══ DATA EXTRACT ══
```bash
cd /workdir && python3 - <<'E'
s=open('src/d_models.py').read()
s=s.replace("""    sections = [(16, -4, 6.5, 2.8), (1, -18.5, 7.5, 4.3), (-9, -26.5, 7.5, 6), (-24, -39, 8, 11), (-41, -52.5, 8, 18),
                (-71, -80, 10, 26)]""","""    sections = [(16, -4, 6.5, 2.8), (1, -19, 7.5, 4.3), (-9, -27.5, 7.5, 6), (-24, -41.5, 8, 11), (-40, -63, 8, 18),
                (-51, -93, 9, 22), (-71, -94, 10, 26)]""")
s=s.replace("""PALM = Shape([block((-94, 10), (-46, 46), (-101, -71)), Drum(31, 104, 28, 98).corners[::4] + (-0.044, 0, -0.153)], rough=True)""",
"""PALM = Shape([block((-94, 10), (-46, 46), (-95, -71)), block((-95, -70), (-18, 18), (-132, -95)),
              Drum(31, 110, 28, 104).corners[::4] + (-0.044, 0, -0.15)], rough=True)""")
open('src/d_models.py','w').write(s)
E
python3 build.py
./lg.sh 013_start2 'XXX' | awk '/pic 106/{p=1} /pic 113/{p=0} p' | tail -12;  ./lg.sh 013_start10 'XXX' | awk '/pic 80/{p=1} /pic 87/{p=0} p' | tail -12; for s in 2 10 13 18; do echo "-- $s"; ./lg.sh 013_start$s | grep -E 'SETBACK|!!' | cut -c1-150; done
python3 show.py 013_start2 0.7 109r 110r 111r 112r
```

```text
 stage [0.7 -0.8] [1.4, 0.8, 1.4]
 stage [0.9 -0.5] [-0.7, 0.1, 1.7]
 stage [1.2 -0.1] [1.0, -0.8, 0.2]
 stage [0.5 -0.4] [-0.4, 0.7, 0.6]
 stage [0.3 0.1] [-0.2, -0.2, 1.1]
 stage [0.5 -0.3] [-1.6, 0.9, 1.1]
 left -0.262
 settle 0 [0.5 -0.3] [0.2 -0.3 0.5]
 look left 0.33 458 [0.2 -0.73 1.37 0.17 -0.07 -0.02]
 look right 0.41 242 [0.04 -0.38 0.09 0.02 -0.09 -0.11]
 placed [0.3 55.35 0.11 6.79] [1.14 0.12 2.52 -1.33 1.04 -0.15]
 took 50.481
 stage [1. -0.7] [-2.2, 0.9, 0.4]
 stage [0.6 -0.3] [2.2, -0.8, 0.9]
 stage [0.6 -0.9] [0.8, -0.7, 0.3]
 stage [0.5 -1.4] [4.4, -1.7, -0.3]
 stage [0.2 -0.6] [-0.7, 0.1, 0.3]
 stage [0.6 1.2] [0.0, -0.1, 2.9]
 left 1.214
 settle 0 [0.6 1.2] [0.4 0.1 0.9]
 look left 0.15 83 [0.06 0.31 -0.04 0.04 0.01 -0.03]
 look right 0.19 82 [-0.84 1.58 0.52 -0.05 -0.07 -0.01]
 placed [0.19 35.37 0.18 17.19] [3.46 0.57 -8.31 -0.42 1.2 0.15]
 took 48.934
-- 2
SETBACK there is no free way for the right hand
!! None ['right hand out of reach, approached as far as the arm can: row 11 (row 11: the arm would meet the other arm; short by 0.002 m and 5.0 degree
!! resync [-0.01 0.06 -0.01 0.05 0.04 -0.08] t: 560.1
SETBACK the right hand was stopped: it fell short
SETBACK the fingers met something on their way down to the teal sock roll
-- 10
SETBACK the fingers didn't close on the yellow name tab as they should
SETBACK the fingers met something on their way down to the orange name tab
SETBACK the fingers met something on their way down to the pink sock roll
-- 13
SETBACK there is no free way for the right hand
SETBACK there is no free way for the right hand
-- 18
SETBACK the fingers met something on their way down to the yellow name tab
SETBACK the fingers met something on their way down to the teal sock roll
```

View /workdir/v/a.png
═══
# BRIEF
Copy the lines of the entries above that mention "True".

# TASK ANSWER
s=s.replace("""PALM = Shape([block((-94, 10), (-46, 46), (-101, -71)), Drum(31, 104, 28, 98).corners[::4] + (-0.044, 0, -0.153)], rough=True)""",
              Drum(31, 110, 28, 104).corners[::4] + (-0.044, 0, -0.15)], rough=True)""")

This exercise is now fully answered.